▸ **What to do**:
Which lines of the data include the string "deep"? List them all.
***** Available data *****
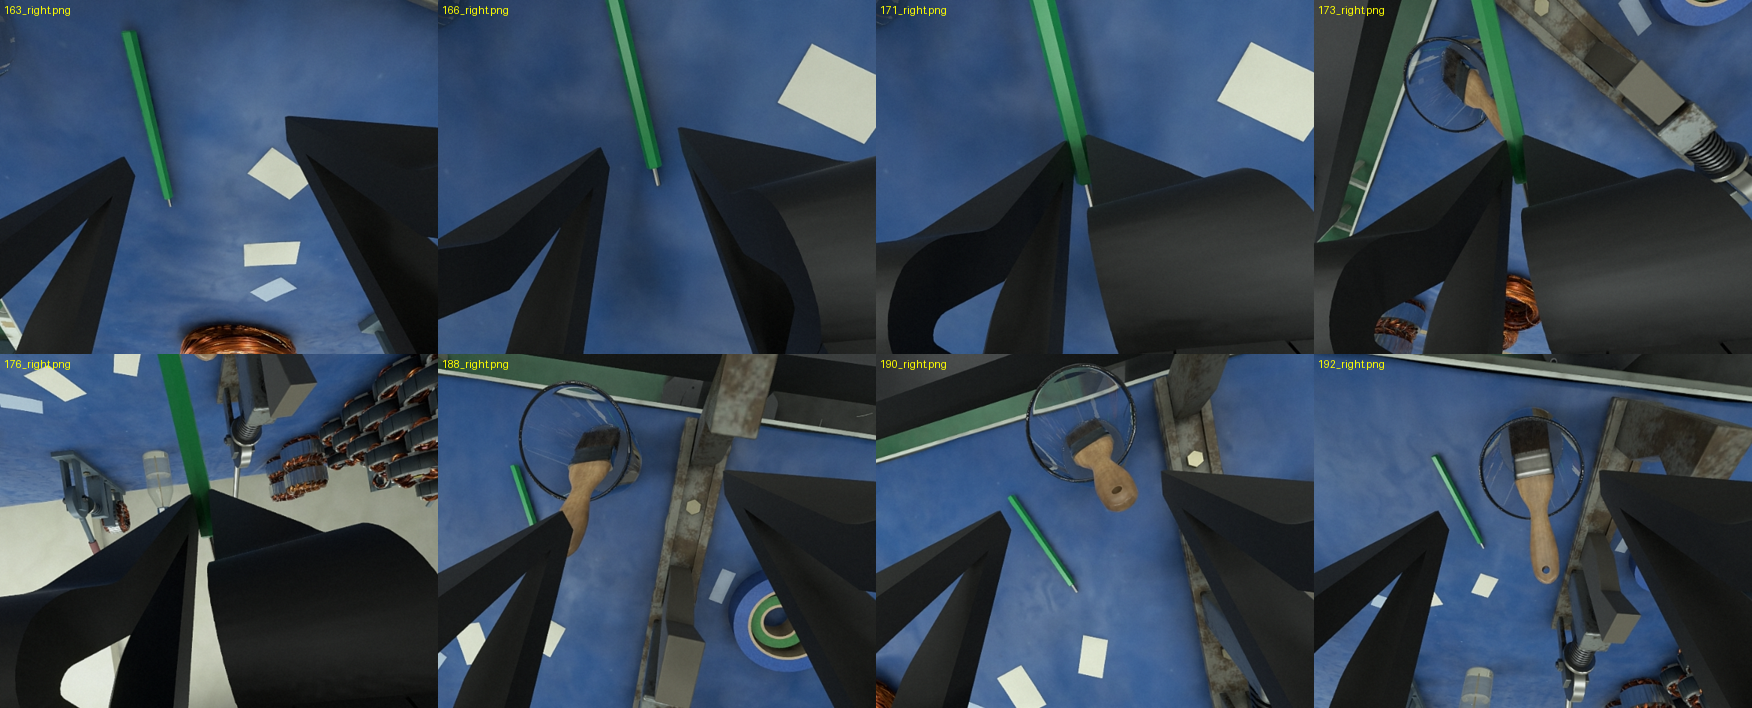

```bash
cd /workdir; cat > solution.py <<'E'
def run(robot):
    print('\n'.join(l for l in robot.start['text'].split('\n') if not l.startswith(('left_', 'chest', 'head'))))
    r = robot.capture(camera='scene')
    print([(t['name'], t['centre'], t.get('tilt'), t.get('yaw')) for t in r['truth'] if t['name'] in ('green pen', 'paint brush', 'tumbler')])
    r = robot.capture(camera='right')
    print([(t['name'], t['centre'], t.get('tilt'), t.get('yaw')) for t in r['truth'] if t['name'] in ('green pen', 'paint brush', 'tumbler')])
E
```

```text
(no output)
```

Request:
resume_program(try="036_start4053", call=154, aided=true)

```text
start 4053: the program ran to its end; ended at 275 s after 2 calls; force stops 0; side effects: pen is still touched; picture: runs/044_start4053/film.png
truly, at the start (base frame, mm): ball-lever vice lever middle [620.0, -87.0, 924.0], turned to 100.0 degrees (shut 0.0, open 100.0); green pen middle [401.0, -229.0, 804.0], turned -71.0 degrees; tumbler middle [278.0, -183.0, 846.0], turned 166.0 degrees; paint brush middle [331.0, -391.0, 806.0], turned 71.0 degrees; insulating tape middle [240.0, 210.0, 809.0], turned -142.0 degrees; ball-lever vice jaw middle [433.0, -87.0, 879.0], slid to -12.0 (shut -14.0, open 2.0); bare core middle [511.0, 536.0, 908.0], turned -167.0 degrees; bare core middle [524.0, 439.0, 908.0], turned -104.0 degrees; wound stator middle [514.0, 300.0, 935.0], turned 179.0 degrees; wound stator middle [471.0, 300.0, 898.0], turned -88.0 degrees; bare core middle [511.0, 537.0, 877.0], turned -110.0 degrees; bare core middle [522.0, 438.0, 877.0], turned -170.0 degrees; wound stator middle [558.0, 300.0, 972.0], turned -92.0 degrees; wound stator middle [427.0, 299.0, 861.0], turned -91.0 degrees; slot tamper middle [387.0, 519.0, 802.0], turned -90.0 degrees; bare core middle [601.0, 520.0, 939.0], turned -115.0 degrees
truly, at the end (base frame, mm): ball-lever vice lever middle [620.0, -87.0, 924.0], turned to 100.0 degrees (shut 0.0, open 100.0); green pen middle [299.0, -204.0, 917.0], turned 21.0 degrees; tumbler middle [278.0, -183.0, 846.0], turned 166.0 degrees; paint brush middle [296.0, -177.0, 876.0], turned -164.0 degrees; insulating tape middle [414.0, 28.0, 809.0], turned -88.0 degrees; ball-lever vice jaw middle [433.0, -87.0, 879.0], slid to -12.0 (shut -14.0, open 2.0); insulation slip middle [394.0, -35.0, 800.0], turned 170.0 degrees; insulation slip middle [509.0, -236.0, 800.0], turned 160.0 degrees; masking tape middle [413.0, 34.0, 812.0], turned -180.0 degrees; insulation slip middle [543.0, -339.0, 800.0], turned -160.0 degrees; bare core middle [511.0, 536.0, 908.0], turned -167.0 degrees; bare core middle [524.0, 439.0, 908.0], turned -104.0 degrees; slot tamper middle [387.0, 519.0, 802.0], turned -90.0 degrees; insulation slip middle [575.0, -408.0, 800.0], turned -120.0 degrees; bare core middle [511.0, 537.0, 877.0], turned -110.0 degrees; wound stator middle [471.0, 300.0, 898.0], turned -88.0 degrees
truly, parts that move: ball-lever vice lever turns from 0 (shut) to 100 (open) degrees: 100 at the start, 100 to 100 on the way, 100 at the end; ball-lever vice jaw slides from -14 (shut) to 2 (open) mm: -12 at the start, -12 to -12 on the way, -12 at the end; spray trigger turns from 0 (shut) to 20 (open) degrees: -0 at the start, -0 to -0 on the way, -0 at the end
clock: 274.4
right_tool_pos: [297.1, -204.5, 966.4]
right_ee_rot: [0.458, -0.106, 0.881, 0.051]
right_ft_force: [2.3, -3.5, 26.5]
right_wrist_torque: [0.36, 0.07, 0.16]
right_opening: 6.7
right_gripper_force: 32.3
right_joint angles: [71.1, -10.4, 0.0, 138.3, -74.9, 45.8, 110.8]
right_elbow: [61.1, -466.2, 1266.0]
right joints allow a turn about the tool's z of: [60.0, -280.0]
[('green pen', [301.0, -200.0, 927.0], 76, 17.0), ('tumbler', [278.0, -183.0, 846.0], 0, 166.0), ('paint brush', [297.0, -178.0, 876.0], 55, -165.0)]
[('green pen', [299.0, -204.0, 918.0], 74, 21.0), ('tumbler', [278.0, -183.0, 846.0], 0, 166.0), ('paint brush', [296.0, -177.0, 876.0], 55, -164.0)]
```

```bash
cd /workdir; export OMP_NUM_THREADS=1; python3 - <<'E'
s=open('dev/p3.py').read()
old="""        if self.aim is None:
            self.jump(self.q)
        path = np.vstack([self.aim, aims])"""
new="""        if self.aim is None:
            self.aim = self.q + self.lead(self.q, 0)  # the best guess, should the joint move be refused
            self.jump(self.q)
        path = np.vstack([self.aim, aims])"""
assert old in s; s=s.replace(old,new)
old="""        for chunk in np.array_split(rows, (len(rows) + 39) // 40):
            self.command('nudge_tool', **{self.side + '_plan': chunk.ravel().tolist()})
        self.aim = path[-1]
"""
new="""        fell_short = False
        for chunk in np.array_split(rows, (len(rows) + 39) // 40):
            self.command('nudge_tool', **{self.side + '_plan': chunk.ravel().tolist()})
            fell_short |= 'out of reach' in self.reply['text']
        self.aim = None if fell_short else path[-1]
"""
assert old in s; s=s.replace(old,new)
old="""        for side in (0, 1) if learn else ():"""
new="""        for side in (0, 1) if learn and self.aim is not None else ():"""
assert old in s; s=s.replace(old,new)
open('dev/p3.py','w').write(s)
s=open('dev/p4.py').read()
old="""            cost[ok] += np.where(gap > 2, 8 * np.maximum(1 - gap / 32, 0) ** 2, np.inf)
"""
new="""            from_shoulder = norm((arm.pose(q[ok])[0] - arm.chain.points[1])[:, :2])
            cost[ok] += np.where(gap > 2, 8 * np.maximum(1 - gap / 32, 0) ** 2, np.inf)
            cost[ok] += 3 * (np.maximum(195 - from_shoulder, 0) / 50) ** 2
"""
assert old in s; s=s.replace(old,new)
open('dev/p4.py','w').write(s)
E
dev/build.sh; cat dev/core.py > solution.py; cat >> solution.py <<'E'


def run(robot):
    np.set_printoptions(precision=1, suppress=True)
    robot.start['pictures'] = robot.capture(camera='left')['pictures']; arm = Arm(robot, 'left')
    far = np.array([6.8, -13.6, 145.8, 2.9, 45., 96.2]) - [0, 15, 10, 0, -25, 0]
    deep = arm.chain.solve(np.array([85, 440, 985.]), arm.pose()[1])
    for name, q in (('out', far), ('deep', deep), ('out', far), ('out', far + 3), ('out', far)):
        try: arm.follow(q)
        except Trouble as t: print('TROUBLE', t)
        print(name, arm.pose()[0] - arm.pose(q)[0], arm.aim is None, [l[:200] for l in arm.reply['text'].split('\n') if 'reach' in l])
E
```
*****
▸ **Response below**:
    deep = arm.chain.solve(np.array([85, 440, 985.]), arm.pose()[1])
    for name, q in (('out', far), ('deep', deep), ('out', far), ('out', far + 3), ('out', far)):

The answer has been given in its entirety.